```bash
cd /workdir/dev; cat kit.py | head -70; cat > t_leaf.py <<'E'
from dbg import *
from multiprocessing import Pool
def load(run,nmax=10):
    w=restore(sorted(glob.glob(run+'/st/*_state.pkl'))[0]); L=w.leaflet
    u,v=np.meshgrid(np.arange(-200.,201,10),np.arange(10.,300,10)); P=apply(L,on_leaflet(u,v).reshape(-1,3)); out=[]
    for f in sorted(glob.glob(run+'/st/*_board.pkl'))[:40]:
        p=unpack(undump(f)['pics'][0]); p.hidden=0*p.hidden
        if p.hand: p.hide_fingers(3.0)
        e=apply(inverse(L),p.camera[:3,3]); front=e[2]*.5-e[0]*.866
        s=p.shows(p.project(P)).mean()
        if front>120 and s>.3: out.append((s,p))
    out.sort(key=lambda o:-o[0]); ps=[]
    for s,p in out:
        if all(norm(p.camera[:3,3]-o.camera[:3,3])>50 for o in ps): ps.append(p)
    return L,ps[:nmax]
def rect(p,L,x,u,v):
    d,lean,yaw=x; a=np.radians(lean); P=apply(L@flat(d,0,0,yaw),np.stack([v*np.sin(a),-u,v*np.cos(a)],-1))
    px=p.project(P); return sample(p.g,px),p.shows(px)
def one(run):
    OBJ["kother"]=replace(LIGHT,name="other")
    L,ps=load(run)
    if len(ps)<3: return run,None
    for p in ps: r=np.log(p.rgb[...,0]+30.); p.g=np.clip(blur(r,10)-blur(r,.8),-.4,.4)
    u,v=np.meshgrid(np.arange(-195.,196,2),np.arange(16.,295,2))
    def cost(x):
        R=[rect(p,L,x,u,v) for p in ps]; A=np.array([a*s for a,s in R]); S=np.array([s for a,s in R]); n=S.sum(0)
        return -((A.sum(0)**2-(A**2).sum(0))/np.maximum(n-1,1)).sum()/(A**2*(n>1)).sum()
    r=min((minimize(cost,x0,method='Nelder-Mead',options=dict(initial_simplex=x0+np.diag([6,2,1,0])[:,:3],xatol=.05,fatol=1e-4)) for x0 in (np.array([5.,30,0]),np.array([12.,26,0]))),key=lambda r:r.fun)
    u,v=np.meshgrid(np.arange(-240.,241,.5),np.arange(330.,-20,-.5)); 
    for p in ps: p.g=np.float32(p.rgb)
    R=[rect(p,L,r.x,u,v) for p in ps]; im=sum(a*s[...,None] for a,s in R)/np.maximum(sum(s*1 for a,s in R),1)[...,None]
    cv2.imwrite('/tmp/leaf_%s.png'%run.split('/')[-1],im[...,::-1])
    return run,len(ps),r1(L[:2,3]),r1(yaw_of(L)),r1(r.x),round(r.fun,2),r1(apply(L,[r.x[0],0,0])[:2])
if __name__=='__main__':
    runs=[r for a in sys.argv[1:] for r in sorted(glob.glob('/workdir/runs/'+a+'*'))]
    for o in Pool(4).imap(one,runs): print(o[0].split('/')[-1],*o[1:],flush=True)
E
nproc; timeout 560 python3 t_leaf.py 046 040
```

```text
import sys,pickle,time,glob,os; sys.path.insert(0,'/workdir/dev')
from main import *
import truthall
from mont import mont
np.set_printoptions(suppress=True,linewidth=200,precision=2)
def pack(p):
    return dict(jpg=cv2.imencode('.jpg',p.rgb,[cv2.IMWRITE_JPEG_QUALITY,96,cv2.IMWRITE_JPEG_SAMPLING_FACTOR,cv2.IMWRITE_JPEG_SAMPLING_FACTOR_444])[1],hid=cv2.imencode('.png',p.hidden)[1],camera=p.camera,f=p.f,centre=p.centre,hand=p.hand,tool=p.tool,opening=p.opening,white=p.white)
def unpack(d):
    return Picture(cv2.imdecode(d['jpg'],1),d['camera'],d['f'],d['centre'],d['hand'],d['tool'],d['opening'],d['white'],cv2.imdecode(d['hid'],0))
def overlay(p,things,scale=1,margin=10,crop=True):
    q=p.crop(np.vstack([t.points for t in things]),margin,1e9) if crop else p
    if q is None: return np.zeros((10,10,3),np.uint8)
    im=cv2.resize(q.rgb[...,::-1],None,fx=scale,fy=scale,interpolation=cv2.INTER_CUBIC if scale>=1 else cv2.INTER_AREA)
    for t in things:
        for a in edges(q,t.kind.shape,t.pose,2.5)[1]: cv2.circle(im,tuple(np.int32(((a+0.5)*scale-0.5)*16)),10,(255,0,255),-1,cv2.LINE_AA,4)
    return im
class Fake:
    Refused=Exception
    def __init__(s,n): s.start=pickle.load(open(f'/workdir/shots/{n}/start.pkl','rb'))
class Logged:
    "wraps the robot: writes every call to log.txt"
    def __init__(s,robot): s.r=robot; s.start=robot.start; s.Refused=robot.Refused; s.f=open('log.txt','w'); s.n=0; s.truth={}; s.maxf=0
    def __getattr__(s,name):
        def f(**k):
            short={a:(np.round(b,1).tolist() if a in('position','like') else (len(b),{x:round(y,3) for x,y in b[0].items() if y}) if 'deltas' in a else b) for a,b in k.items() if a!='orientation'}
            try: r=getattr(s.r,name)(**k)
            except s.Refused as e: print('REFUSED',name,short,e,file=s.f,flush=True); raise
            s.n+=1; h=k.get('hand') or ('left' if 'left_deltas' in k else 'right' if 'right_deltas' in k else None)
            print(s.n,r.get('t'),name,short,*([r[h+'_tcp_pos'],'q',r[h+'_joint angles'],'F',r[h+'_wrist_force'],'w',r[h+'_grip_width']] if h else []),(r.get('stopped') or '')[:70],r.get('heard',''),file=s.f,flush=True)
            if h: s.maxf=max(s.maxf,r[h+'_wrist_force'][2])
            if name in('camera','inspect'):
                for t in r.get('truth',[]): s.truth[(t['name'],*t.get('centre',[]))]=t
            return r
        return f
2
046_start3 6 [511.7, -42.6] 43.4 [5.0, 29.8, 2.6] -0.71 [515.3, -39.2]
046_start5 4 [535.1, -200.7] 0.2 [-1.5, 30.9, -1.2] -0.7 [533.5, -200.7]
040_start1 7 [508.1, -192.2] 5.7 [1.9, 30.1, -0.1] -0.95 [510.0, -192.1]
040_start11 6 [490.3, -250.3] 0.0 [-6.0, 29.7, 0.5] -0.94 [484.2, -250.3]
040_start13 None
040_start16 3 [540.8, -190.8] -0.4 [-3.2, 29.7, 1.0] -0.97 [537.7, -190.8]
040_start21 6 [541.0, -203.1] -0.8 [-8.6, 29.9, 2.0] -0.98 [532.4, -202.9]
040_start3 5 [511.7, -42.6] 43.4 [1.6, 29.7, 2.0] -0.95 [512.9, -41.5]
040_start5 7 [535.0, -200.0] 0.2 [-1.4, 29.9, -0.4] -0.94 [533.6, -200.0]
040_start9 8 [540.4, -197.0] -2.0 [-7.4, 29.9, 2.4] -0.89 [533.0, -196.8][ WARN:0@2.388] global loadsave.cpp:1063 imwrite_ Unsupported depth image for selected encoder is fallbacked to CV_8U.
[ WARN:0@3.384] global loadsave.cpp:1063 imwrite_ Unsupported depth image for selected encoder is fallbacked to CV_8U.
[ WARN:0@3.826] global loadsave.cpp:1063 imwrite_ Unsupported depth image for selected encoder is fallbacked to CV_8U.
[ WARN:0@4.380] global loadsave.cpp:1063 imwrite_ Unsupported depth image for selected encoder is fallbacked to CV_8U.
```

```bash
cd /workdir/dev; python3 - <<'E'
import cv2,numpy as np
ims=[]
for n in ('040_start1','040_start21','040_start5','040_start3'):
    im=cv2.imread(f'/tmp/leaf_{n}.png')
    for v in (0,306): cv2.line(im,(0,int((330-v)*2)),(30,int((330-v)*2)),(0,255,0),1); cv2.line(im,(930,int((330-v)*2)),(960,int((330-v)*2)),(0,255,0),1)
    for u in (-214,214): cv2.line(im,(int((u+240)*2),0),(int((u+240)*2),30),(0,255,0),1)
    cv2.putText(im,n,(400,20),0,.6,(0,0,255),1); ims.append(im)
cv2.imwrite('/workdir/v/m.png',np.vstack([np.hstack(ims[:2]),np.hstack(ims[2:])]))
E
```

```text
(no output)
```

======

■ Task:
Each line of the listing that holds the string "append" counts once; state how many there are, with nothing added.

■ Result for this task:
3